A. N. Martin1, M. J. Kerwin1, F. E. Turrentine1, T. W. Bauer1, R. B. Adams1, G. J. Stukenborg1, V. M. Zaydfudim1 1University Of Virginia,Department Of Surgery,Charlottesville, VA, USA
Introduction: The impact of transfusion on morbidity and mortality in patients undergoing liver resection has been highly debated. Multiple studies have described worse outcomes associated with blood transfusion among patients selected for hepatectomy. However, independent effects between transfusion and extent of resection have not been well described. We hypothesize that blood transfusion is an independent factor that affects outcomes in patients undergoing hepatectomy.
Methods: Patients at our institution who underwent hepatectomy between 2006 and 2013 were identified and linked with the ACS-NSQIP PUF dataset. Individual abstracted metrics included specific diagnosis and extent of liver resection. Major hepatectomy was defined as resection of > 3 liver segments. Mortality was defined as death occurring within 30 days of the date of surgery. Composite overall morbidity was defined as the occurrence of surgical site infection, wound disruption, pneumonia, unplanned intubation, pulmonary embolism, > 48 hour ventilator, renal failure, urinary tract infection, stroke or cerebral vascular accident, cardiac arrest, myocardial infarction, deep venous thrombosis, or systemic sepsis. The NSQIP estimated probabilities of morbidity and mortality were used to include an overall adjustment for confounding effects, including age and preoperative comorbidities. Multivariable models were used to estimate the effects of extent of resection, estimated probabilities of morbidity and mortality, and use of blood transfusion on 30-day morbidity and mortality.

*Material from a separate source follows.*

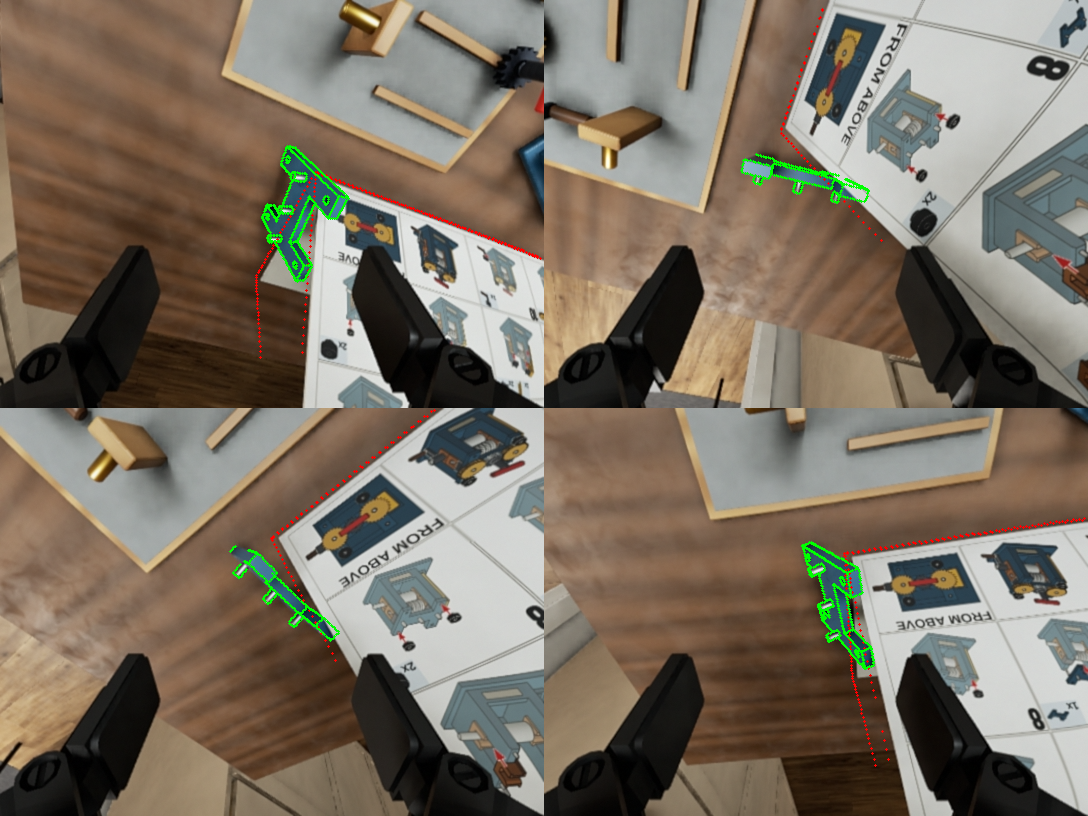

Results: Among 522 patients in the study, 40 (8%) patients required a blood transfusion. 172 (33%) underwent major hepatectomy. Indications for surgery included metastatic neoplasm (n=229, 44%), primary hepatic neoplasm (n=108, 21%), primary extra-hepatic biliary neoplasm (n=23, 4%), and non-malignant indications (n=162, 31%). 86 (16%) patients had a postoperative morbidity; 8 (2%) patients died. After adjustment for significant effect of NSQIP estimated probability of morbidity (OR 1.34, 95% CI 1.08-1.66, p=0.009), blood transfusion was significantly associated with postoperative morbidity (OR 4.00, 95% CI 1.99-8.04, p<0.0001). Extent of resection (OR 1.35, 95% CI 0.79-2.29, p=0.277) was not significantly associated with morbidity. Transfusion was also associated with a significant increase in risk of mortality (OR 19.4, 95% CI 4.02-93.96, p<0.0002). Extent of resection was not associated with mortality in the multivariable model.
Conclusion: Blood transfusion is a highly statistically significant independent predictor of morbidity and mortality after hepatectomy. In patients selected for hepatectomy, extent of resection is not associated with greater risk of postoperative complications.